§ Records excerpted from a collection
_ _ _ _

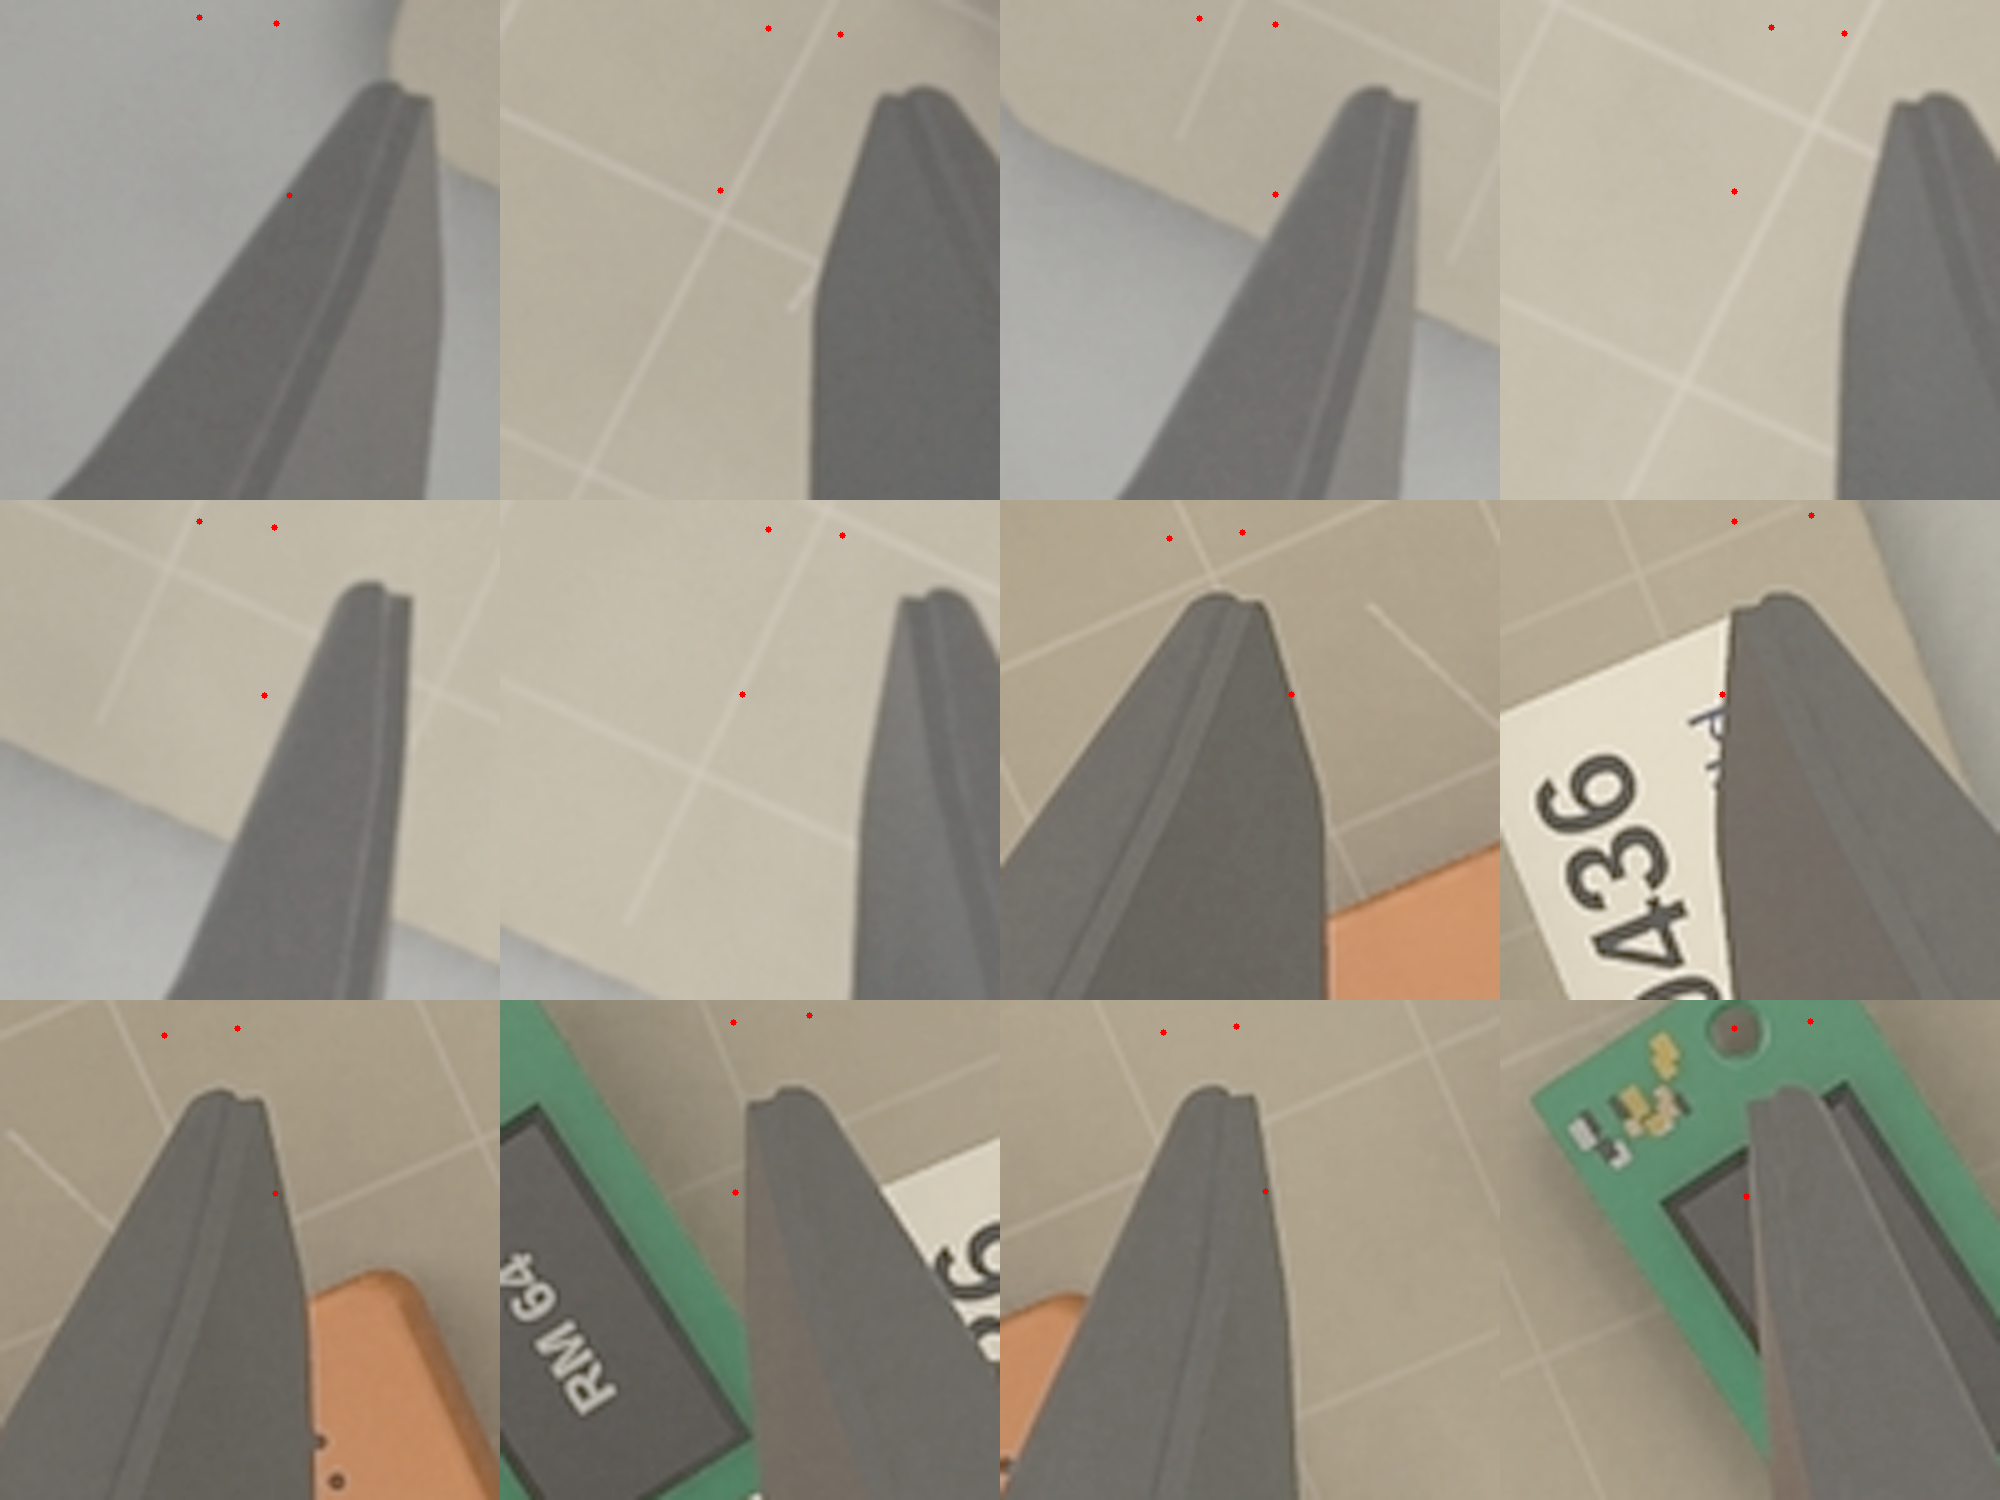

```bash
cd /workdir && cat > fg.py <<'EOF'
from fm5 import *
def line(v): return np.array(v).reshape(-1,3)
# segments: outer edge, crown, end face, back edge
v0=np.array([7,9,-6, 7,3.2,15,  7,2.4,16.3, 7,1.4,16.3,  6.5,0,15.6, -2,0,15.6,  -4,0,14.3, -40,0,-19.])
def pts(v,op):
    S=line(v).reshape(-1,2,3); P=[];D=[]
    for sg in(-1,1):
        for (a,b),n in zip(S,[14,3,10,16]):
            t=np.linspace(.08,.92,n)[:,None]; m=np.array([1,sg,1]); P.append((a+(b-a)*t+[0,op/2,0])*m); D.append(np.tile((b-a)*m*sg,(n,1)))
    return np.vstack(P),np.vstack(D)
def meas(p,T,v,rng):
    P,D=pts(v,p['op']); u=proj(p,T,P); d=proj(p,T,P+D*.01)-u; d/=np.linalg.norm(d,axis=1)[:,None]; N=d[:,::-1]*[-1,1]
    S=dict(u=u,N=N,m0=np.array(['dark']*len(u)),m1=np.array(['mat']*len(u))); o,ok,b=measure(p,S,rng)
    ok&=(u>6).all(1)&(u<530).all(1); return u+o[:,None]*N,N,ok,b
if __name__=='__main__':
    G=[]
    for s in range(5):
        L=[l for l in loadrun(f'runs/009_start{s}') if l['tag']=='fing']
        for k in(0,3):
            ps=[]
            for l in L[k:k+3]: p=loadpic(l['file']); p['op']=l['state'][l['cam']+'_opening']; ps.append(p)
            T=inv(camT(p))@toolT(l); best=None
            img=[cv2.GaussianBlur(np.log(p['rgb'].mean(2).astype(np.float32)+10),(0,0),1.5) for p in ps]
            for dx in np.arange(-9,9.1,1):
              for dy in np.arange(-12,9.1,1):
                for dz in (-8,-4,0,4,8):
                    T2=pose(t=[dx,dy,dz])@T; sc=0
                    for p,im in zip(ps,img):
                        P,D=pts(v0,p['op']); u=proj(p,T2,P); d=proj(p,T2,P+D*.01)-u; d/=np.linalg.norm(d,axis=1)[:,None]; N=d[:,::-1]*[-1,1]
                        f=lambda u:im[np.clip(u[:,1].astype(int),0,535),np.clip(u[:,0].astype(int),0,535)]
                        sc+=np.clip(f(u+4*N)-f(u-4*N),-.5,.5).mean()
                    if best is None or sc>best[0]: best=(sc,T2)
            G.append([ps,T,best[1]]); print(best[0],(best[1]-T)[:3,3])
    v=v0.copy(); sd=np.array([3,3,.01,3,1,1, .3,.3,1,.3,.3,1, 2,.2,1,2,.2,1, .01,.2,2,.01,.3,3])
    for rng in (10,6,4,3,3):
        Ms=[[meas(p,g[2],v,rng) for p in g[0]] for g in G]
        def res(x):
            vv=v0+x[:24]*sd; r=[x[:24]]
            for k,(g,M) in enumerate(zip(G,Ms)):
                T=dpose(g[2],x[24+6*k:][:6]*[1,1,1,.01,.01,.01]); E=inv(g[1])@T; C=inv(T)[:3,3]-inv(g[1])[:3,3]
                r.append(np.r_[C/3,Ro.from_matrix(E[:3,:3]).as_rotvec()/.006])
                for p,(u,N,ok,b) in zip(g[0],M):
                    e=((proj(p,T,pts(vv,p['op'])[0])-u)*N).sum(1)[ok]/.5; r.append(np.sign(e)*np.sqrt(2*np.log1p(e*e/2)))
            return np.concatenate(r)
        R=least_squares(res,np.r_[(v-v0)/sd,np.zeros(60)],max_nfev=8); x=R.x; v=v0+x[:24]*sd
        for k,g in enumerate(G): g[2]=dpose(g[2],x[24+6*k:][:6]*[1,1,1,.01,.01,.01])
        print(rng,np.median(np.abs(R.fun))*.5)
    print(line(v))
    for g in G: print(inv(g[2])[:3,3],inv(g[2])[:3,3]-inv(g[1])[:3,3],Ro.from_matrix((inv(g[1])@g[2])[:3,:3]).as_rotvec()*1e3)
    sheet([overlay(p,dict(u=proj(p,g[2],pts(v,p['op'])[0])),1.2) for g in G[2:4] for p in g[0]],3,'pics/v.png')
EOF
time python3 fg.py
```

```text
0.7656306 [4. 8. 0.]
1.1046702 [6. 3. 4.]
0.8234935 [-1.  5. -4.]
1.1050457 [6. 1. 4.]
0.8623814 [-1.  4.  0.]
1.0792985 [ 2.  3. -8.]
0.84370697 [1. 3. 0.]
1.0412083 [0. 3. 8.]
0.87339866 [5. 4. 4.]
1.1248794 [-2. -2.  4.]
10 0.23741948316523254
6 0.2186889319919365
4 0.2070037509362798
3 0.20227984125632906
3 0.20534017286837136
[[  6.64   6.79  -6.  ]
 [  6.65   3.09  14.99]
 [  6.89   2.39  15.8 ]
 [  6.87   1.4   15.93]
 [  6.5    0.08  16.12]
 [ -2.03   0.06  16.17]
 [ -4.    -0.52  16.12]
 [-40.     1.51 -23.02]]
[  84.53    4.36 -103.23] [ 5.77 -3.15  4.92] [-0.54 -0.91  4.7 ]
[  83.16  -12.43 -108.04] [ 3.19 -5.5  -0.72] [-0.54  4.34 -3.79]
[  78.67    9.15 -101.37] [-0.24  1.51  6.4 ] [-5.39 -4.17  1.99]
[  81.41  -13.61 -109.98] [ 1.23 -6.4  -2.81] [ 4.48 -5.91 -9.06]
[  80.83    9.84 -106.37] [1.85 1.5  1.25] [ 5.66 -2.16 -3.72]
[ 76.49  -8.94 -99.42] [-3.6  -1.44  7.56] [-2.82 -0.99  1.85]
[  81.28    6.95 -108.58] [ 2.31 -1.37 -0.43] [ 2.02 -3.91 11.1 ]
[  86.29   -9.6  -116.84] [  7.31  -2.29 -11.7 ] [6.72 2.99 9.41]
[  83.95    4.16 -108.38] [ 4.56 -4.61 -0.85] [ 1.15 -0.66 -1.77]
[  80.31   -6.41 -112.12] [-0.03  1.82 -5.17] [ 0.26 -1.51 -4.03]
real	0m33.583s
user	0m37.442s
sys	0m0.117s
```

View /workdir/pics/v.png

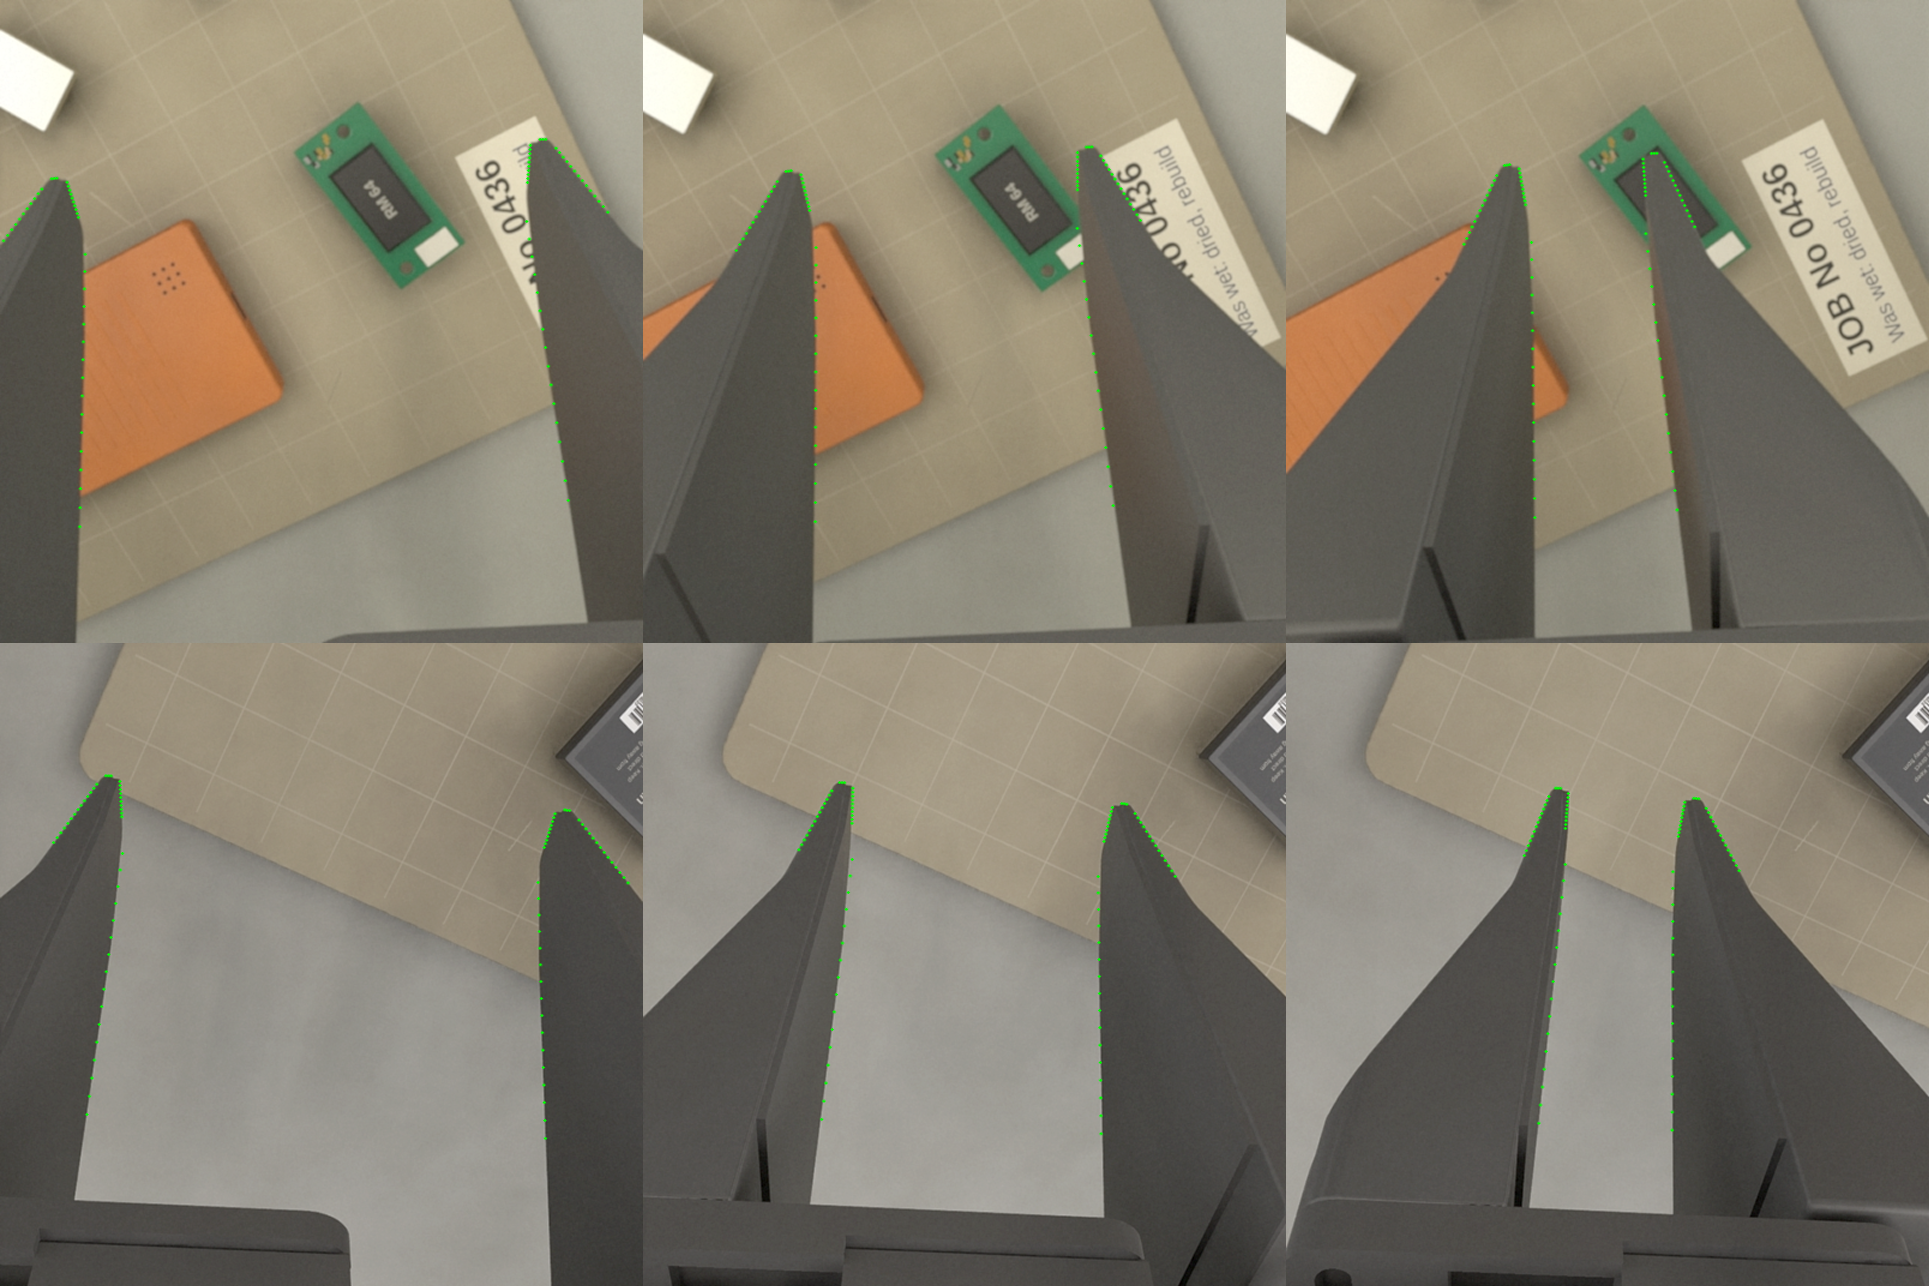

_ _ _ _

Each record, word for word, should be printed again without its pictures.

```bash
cd /workdir && cat > fg.py <<'EOF'
from fm5 import *
def line(v): return np.array(v).reshape(-1,3)
# segments: outer edge, crown, end face, back edge
v0=np.array([7,9,-6, 7,3.2,15,  7,2.4,16.3, 7,1.4,16.3,  6.5,0,15.6, -2,0,15.6,  -4,0,14.3, -40,0,-19.])
def pts(v,op):
    S=line(v).reshape(-1,2,3); P=[];D=[]
    for sg in(-1,1):
        for (a,b),n in zip(S,[14,3,10,16]):
            t=np.linspace(.08,.92,n)[:,None]; m=np.array([1,sg,1]); P.append((a+(b-a)*t+[0,op/2,0])*m); D.append(np.tile((b-a)*m*sg,(n,1)))
    return np.vstack(P),np.vstack(D)
def meas(p,T,v,rng):
    P,D=pts(v,p['op']); u=proj(p,T,P); d=proj(p,T,P+D*.01)-u; d/=np.linalg.norm(d,axis=1)[:,None]; N=d[:,::-1]*[-1,1]
    S=dict(u=u,N=N,m0=np.array(['dark']*len(u)),m1=np.array(['mat']*len(u))); o,ok,b=measure(p,S,rng)
    ok&=(u>6).all(1)&(u<530).all(1); return u+o[:,None]*N,N,ok,b
if __name__=='__main__':
    G=[]
    for s in range(5):
        L=[l for l in loadrun(f'runs/009_start{s}') if l['tag']=='fing']
        for k in(0,3):
            ps=[]
            for l in L[k:k+3]: p=loadpic(l['file']); p['op']=l['state'][l['cam']+'_opening']; ps.append(p)
            T=inv(camT(p))@toolT(l); best=None
            img=[cv2.GaussianBlur(np.log(p['rgb'].mean(2).astype(np.float32)+10),(0,0),1.5) for p in ps]
            for dx in np.arange(-9,9.1,1):
              for dy in np.arange(-12,9.1,1):
                for dz in (-8,-4,0,4,8):
                    T2=pose(t=[dx,dy,dz])@T; sc=0
                    for p,im in zip(ps,img):
                        P,D=pts(v0,p['op']); u=proj(p,T2,P); d=proj(p,T2,P+D*.01)-u; d/=np.linalg.norm(d,axis=1)[:,None]; N=d[:,::-1]*[-1,1]
                        f=lambda u:im[np.clip(u[:,1].astype(int),0,535),np.clip(u[:,0].astype(int),0,535)]
                        sc+=np.clip(f(u+4*N)-f(u-4*N),-.5,.5).mean()
                    if best is None or sc>best[0]: best=(sc,T2)
            G.append([ps,T,best[1]]); print(best[0],(best[1]-T)[:3,3])
    v=v0.copy(); sd=np.array([3,3,.01,3,1,1, .3,.3,1,.3,.3,1, 2,.2,1,2,.2,1, .01,.2,2,.01,.3,3])
    for rng in (10,6,4,3,3):
        Ms=[[meas(p,g[2],v,rng) for p in g[0]] for g in G]
        def res(x):
            vv=v0+x[:24]*sd; r=[x[:24]]
            for k,(g,M) in enumerate(zip(G,Ms)):
                T=dpose(g[2],x[24+6*k:][:6]*[1,1,1,.01,.01,.01]); E=inv(g[1])@T; C=inv(T)[:3,3]-inv(g[1])[:3,3]
                r.append(np.r_[C/3,Ro.from_matrix(E[:3,:3]).as_rotvec()/.006])
                for p,(u,N,ok,b) in zip(g[0],M):
                    e=((proj(p,T,pts(vv,p['op'])[0])-u)*N).sum(1)[ok]/.5; r.append(np.sign(e)*np.sqrt(2*np.log1p(e*e/2)))
            return np.concatenate(r)
        R=least_squares(res,np.r_[(v-v0)/sd,np.zeros(60)],max_nfev=8); x=R.x; v=v0+x[:24]*sd
        for k,g in enumerate(G): g[2]=dpose(g[2],x[24+6*k:][:6]*[1,1,1,.01,.01,.01])
        print(rng,np.median(np.abs(R.fun))*.5)
    print(line(v))
    for g in G: print(inv(g[2])[:3,3],inv(g[2])[:3,3]-inv(g[1])[:3,3],Ro.from_matrix((inv(g[1])@g[2])[:3,:3]).as_rotvec()*1e3)
    sheet([overlay(p,dict(u=proj(p,g[2],pts(v,p['op'])[0])),1.2) for g in G[2:4] for p in g[0]],3,'pics/v.png')
EOF
time python3 fg.py
```

```text
0.7656306 [4. 8. 0.]
1.1046702 [6. 3. 4.]
0.8234935 [-1.  5. -4.]
1.1050457 [6. 1. 4.]
0.8623814 [-1.  4.  0.]
1.0792985 [ 2.  3. -8.]
0.84370697 [1. 3. 0.]
1.0412083 [0. 3. 8.]
0.87339866 [5. 4. 4.]
1.1248794 [-2. -2.  4.]
10 0.23741948316523254
6 0.2186889319919365
4 0.2070037509362798
3 0.20227984125632906
3 0.20534017286837136
[[  6.64   6.79  -6.  ]
 [  6.65   3.09  14.99]
 [  6.89   2.39  15.8 ]
 [  6.87   1.4   15.93]
 [  6.5    0.08  16.12]
 [ -2.03   0.06  16.17]
 [ -4.    -0.52  16.12]
 [-40.     1.51 -23.02]]
[  84.53    4.36 -103.23] [ 5.77 -3.15  4.92] [-0.54 -0.91  4.7 ]
[  83.16  -12.43 -108.04] [ 3.19 -5.5  -0.72] [-0.54  4.34 -3.79]
[  78.67    9.15 -101.37] [-0.24  1.51  6.4 ] [-5.39 -4.17  1.99]
[  81.41  -13.61 -109.98] [ 1.23 -6.4  -2.81] [ 4.48 -5.91 -9.06]
[  80.83    9.84 -106.37] [1.85 1.5  1.25] [ 5.66 -2.16 -3.72]
[ 76.49  -8.94 -99.42] [-3.6  -1.44  7.56] [-2.82 -0.99  1.85]
[  81.28    6.95 -108.58] [ 2.31 -1.37 -0.43] [ 2.02 -3.91 11.1 ]
[  86.29   -9.6  -116.84] [  7.31  -2.29 -11.7 ] [6.72 2.99 9.41]
[  83.95    4.16 -108.38] [ 4.56 -4.61 -0.85] [ 1.15 -0.66 -1.77]
[  80.31   -6.41 -112.12] [-0.03  1.82 -5.17] [ 0.26 -1.51 -4.03]
real	0m33.583s
user	0m37.442s
sys	0m0.117s
```

View /workdir/pics/v.png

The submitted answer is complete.